Artificial intelligence and intelligent algorithms have expanded the capacity of computational systems to analyze visual information as structured, quantifiable data, enabling more precise investigations of human perception and behavior in the built environment. In urban public spaces, visual configurations constitute a primary channel through which individuals perceive spatial order, recognize functional boundaries, and regulate everyday behavior. As visual interventions become increasingly intentional and systematized, their cognitive and behavioral implications require rigorous analytical examination rather than purely descriptive interpretation.Murals and graffiti are widely employed in community renewal practices; however, prior studies have largely emphasized aesthetic value, symbolic meaning, or qualitative social narratives, offering limited insight into how specific visual attributes operate as information structures that shape spatial cognition and public behavior. This study reframes public art interventions as transformations of spatial visual information and examines their measurable effects on environmental perception and behavioral patterns. Focusing on representative community spaces in Suzhou, the research adopts a quasi-experimental framework that integrates visual feature encoding, spatial cognition modeling, and behavioral observation. Visual attributes are translated into structured feature representations, enabling statistical analysis of their relationships with cognitive and behavioral indicators. By situating the analysis within a specific cultural and urban context, the study establishes a computable pathway linking visual structure, spatial perception, and public behavior, while also providing a basis for future comparative and longitudinal investigations across different cultural settings.

2. Theoretical Foundation

2.1. Public Art and Community Space

As a vital medium embedded within community public spaces, public art has expanded its function beyond aesthetic expression to encompass spatial cognition and behavioral guidance [2]. By reconstructing spatial information structures through visual language, public art creates an interdependent relationship among environmental perception, emotional attitudes, and behavioral choices. Its influence follows a progressive pathway of "visual intervention—cognitive regulation—behavioral feedback," as illustrated in Figure 1.
From a functional hierarchy perspective, public art simultaneously fulfills multiple roles within community spaces: reinforcing spatial recognition at the physical level, strengthening emotional connections to the environment at the psychological level, and providing implicit order cues at the behavioral level. This achieves flexible guidance of public space usage patterns [3].These functions are not isolated but exhibit a layered, progressive structure from surface to depth. Their hierarchical mapping within community spaces is illustrated in Figure 2.

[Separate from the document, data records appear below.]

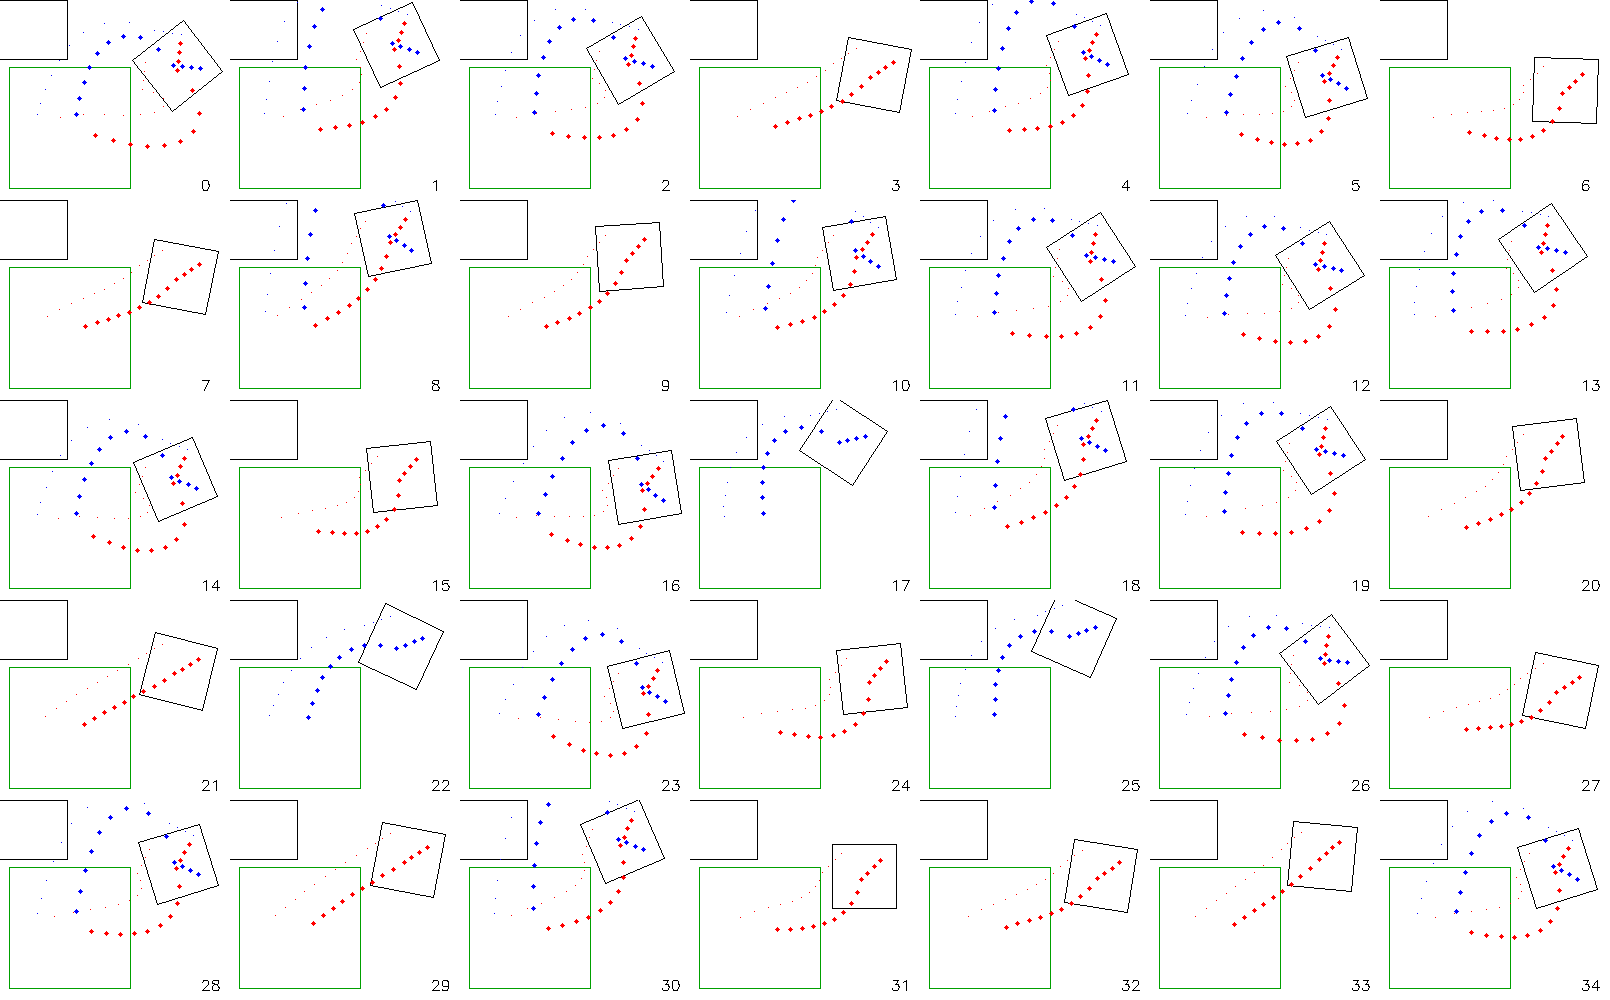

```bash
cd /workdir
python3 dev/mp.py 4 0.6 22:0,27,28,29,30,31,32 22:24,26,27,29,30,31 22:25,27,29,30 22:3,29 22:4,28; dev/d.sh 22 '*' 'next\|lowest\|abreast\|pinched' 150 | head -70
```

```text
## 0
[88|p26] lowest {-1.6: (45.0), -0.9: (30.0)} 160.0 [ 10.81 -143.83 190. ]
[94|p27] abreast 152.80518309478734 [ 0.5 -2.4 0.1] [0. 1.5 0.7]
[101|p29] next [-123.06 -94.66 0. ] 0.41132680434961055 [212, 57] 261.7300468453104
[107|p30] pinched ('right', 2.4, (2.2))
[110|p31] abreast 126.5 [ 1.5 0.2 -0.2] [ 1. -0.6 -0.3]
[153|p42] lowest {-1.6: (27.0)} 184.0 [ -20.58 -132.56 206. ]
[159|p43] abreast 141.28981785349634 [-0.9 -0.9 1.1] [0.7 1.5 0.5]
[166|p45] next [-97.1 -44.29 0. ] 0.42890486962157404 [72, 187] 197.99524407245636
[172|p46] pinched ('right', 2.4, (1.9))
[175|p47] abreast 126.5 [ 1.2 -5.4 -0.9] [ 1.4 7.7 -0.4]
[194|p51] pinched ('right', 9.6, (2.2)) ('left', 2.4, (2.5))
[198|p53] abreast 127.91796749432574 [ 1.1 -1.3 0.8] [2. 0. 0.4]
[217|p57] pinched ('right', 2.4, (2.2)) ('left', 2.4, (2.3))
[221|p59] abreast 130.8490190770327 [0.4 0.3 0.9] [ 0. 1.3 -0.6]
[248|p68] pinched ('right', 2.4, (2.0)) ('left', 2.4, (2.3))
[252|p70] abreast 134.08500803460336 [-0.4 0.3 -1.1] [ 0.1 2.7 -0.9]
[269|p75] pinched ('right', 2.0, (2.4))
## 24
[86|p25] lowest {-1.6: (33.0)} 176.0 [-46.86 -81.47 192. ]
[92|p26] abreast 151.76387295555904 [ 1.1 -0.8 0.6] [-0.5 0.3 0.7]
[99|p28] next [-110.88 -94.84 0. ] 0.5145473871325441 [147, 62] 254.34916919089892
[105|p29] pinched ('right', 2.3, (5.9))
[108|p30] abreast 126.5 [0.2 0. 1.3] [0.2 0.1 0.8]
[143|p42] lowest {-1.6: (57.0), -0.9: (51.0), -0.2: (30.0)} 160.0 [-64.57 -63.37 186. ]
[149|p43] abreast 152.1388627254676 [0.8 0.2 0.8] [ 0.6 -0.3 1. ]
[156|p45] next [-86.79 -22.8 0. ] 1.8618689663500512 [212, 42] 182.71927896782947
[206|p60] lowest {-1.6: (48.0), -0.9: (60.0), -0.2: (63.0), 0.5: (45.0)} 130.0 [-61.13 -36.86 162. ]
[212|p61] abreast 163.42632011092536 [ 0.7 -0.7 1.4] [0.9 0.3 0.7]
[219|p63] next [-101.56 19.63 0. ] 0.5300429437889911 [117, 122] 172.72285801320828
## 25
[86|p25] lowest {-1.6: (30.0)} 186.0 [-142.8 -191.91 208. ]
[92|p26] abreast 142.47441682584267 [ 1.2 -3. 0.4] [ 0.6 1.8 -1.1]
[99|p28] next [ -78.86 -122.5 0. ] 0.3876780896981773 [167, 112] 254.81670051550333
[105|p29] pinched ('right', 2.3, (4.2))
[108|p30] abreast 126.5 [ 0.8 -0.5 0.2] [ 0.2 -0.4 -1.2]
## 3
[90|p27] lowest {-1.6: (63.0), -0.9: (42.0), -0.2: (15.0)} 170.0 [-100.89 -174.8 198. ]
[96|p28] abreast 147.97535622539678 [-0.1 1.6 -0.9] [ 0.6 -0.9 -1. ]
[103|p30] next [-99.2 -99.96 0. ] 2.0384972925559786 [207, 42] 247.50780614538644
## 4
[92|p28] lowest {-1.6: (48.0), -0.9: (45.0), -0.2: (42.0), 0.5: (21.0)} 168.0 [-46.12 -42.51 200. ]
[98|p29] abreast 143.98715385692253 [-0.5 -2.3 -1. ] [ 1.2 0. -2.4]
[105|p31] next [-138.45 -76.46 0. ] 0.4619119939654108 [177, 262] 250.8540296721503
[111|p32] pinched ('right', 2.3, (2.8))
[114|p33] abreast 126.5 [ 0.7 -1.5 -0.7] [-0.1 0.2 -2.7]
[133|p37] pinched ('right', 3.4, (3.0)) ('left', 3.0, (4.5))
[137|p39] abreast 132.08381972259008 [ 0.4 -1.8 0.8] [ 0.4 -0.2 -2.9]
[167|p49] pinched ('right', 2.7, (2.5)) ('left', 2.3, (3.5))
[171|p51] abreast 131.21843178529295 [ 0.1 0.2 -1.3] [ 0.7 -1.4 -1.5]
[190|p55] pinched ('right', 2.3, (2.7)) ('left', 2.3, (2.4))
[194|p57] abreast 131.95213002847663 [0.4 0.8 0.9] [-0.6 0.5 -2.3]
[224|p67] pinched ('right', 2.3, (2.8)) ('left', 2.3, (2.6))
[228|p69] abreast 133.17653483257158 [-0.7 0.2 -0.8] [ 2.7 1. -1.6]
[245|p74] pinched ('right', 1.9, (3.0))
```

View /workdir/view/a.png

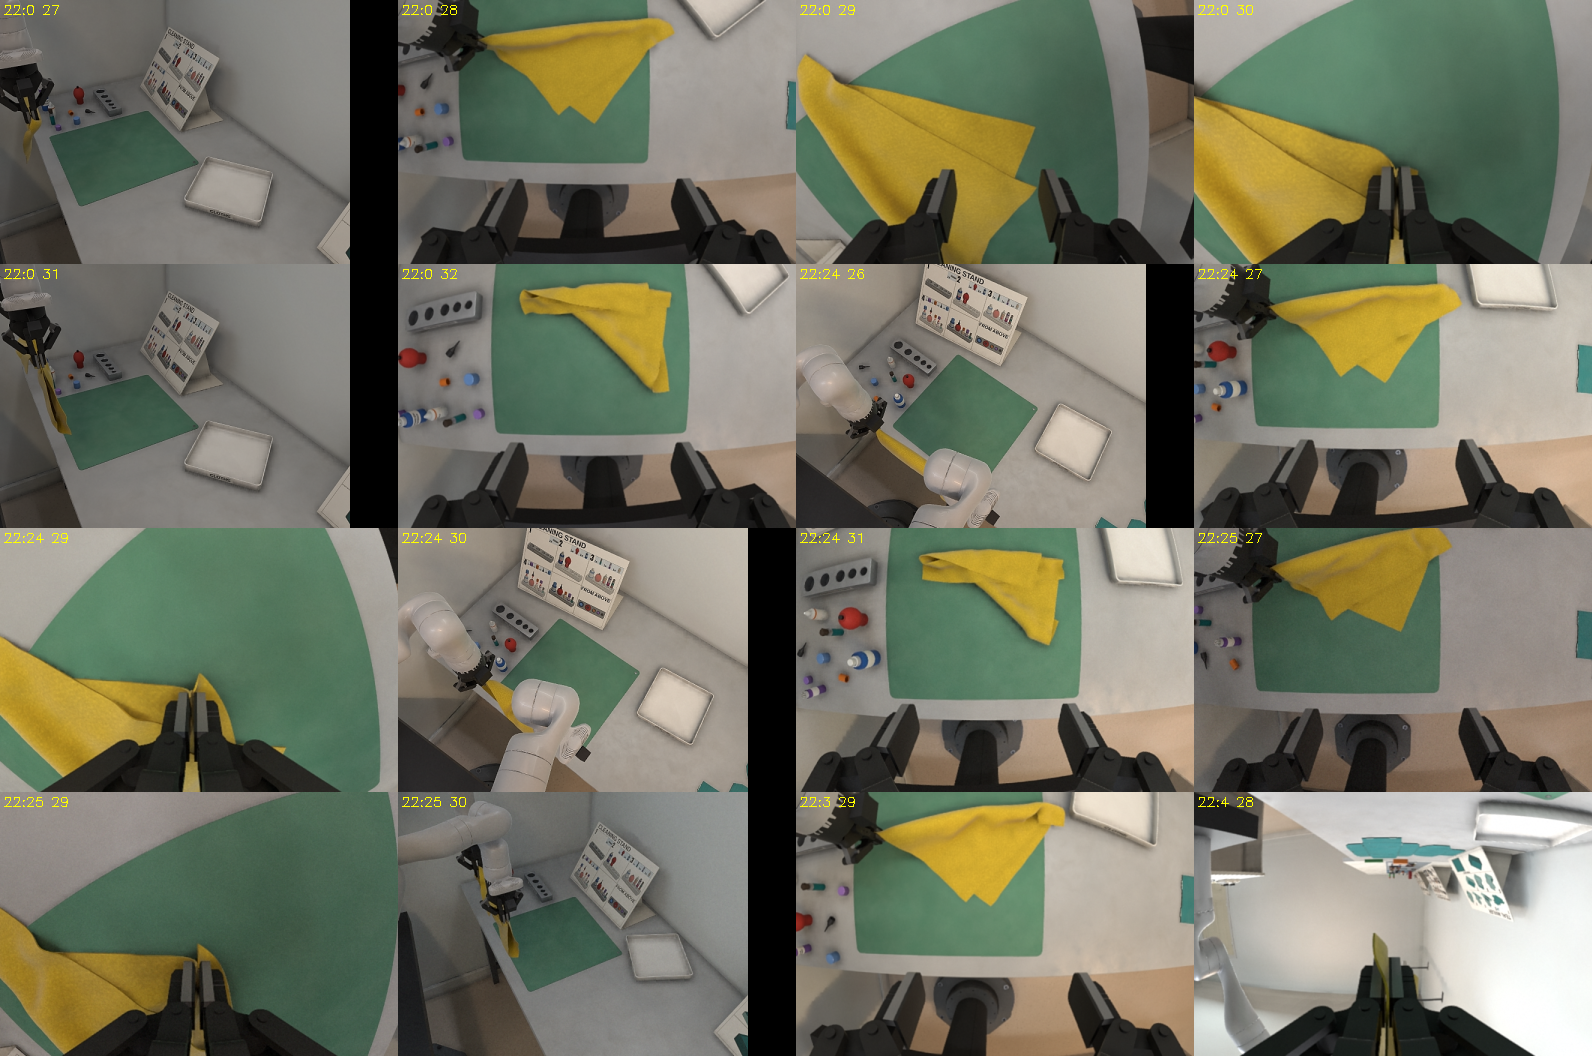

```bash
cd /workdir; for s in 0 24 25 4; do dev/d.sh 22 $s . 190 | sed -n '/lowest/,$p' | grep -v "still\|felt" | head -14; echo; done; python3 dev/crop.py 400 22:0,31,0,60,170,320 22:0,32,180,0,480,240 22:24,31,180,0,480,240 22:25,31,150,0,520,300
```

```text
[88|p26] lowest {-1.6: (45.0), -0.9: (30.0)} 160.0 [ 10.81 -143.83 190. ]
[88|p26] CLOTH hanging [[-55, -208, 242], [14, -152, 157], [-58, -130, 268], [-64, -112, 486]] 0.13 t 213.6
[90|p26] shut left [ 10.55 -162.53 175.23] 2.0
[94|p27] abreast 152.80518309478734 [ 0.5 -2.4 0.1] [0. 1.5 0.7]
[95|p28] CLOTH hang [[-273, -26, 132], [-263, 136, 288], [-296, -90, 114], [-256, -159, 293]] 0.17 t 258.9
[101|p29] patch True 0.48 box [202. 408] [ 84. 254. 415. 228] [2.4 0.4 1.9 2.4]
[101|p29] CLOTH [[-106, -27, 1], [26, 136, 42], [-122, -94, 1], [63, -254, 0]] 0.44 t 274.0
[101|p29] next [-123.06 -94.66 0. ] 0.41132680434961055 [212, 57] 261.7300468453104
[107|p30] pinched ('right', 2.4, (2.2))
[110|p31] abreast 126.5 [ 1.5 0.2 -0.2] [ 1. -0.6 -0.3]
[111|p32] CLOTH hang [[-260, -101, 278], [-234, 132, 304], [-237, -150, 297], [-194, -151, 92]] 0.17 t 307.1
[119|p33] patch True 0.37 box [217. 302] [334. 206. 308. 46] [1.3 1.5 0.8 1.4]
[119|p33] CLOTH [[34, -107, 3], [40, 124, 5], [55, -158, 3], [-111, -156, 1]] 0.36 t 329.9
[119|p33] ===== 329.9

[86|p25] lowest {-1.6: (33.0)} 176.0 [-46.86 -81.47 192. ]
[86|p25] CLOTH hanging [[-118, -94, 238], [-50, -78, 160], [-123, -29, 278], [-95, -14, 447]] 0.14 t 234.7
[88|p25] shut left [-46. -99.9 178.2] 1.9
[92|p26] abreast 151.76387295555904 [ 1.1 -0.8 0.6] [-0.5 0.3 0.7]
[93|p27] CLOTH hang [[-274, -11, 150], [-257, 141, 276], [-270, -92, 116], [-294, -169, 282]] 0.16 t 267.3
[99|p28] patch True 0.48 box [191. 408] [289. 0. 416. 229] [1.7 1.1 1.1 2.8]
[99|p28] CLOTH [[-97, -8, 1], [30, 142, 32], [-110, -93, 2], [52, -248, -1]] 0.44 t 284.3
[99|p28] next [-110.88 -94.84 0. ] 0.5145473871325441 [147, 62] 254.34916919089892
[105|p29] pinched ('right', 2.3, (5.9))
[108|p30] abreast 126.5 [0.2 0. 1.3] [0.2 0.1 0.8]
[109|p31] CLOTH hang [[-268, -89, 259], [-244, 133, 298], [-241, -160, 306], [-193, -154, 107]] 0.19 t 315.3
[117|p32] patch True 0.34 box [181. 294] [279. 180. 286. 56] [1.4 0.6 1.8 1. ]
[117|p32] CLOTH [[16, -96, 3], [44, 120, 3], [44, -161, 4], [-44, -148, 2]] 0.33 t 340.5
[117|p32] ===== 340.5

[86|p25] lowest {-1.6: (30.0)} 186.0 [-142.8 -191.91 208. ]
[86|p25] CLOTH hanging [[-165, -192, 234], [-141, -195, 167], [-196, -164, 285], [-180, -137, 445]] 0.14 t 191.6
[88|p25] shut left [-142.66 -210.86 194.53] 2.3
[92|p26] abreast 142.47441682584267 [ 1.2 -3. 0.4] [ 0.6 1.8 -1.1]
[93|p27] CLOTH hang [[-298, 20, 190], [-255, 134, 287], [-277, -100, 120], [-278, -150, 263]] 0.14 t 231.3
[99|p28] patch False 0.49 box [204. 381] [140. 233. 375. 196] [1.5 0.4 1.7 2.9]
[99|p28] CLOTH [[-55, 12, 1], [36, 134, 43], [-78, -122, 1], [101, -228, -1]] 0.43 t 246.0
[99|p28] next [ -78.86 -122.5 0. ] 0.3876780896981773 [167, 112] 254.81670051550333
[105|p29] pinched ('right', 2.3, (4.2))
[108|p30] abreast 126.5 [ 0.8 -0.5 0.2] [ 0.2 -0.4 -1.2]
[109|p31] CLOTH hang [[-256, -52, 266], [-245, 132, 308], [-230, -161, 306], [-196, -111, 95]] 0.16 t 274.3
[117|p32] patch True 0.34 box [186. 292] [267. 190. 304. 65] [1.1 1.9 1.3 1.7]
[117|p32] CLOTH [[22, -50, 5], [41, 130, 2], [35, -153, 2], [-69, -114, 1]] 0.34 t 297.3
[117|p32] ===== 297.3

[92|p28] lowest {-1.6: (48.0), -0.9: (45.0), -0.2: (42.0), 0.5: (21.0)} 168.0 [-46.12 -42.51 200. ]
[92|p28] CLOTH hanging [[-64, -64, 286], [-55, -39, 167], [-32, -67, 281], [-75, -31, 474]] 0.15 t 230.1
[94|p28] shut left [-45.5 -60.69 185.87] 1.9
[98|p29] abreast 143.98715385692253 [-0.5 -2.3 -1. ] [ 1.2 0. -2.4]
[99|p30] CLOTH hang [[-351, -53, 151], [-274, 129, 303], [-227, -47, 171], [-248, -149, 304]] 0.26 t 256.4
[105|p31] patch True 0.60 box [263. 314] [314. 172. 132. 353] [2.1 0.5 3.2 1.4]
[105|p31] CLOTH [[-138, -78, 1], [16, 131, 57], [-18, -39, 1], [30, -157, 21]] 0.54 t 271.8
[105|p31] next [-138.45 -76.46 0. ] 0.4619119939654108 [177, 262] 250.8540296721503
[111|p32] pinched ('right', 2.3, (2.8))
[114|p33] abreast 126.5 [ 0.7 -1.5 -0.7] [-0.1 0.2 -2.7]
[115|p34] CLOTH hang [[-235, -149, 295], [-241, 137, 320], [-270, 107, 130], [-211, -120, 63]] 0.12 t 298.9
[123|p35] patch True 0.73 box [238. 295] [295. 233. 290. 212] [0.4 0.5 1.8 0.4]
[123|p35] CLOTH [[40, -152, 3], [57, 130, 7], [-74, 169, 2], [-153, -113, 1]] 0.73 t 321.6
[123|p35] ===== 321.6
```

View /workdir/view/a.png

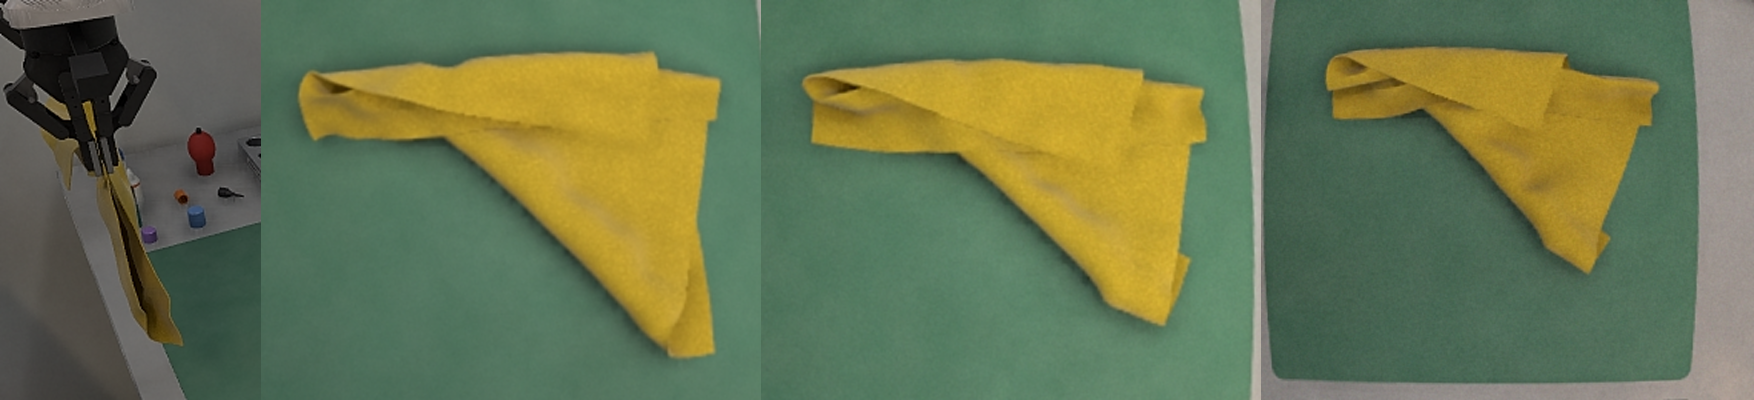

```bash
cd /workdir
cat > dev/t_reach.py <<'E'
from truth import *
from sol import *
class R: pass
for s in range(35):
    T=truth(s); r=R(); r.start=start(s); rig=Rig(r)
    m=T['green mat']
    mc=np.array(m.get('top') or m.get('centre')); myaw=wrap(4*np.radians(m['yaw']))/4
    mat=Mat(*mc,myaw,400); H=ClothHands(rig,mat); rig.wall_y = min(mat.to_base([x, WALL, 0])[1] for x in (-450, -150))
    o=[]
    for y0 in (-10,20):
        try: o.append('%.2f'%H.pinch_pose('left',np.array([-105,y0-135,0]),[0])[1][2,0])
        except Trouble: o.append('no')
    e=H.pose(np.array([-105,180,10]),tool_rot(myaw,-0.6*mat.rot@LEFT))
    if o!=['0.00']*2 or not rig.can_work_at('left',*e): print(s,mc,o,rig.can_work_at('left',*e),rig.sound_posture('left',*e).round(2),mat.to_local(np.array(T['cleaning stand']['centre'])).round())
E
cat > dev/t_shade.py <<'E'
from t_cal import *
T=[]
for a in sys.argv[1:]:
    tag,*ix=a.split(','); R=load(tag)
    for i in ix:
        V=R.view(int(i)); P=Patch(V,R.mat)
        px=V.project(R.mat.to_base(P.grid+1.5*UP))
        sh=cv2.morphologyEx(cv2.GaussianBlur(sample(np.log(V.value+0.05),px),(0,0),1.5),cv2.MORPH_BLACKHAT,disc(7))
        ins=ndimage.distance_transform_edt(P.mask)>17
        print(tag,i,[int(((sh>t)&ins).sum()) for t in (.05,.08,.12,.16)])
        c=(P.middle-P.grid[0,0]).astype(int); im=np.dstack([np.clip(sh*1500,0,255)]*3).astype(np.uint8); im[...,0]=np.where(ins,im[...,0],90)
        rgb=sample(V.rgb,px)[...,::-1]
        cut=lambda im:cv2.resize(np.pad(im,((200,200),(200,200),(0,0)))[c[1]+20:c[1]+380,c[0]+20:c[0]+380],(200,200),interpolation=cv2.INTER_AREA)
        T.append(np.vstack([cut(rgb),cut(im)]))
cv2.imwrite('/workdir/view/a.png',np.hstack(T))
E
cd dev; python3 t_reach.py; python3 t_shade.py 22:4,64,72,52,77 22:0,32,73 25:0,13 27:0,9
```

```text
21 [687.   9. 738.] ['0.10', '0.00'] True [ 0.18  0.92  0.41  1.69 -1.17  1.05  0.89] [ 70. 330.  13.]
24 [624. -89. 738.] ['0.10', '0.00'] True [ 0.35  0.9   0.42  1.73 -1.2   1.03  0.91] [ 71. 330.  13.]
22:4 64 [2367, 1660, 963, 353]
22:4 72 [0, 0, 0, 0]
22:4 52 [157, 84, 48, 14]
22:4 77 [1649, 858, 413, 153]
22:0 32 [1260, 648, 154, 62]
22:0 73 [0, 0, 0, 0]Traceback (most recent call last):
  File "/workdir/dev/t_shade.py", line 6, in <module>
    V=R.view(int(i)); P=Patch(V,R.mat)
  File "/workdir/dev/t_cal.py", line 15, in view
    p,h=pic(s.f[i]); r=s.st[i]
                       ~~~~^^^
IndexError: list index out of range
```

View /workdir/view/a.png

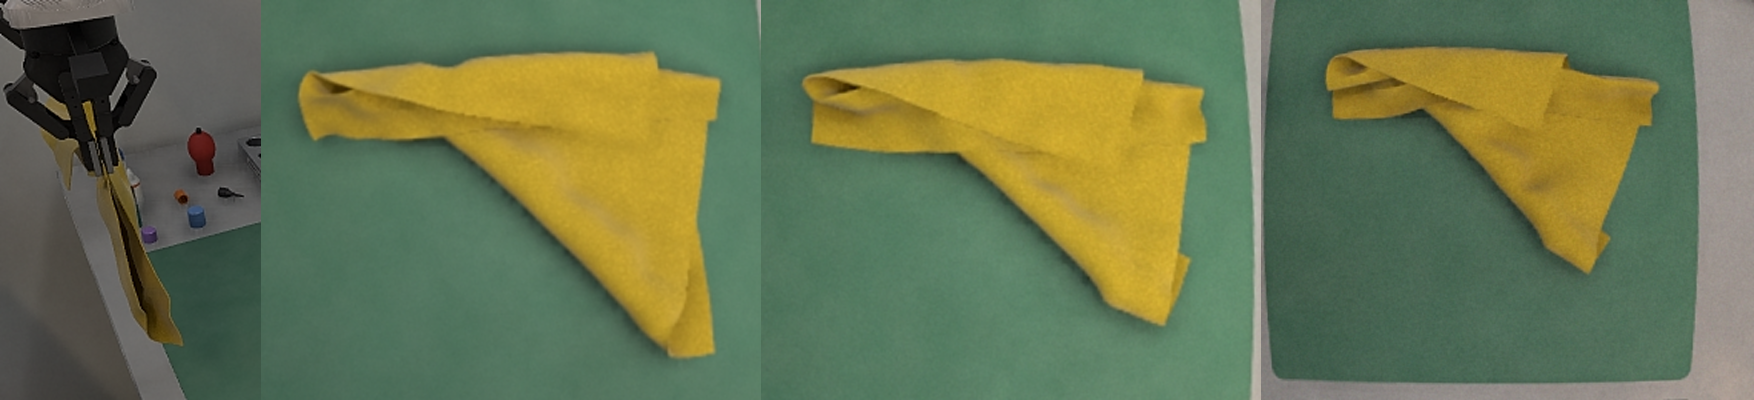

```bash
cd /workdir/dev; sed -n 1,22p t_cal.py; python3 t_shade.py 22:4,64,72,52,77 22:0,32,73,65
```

2.2. Visual Intervention and Spatial Cognition

Visual interventions reconstruct spatial information structures through organized visual language, influencing individuals' perception of spatial organization and order. Murals and graffiti utilize color, composition, and thematic narratives to reinforce spatial cues, making environmental information more perceptible and understandable [4]. Quantitatively, spatial cognitive intensity can be expressed as a function of visual elements and individual perceptual weighting, represented by the following equation:
C i = j = 1 n w j υ i j
where C i represents the comprehensive spatial cognition level of individual i , υ i j denotes the perceived intensity of visual element category j , w j is the cognitive weight assigned to the corresponding visual element, and n is the number of visual element categories[5].
Visual intervention reduces cognitive load in spatial comprehension by enhancing the recognizability of spatial cues. This relationship can be expressed as:
L = 1 C i + ε
where L represents the cognitive load level, and ε is a constant preventing the denominator from becoming zero [6].
As spatial cognition improves, individuals' spatial direction judgments and functional understanding stabilize, thereby enhancing environmental recognition. This trend can be approximated as:
I = α C i + β
where I represents environmental identification, and α and β denote regression coefficients.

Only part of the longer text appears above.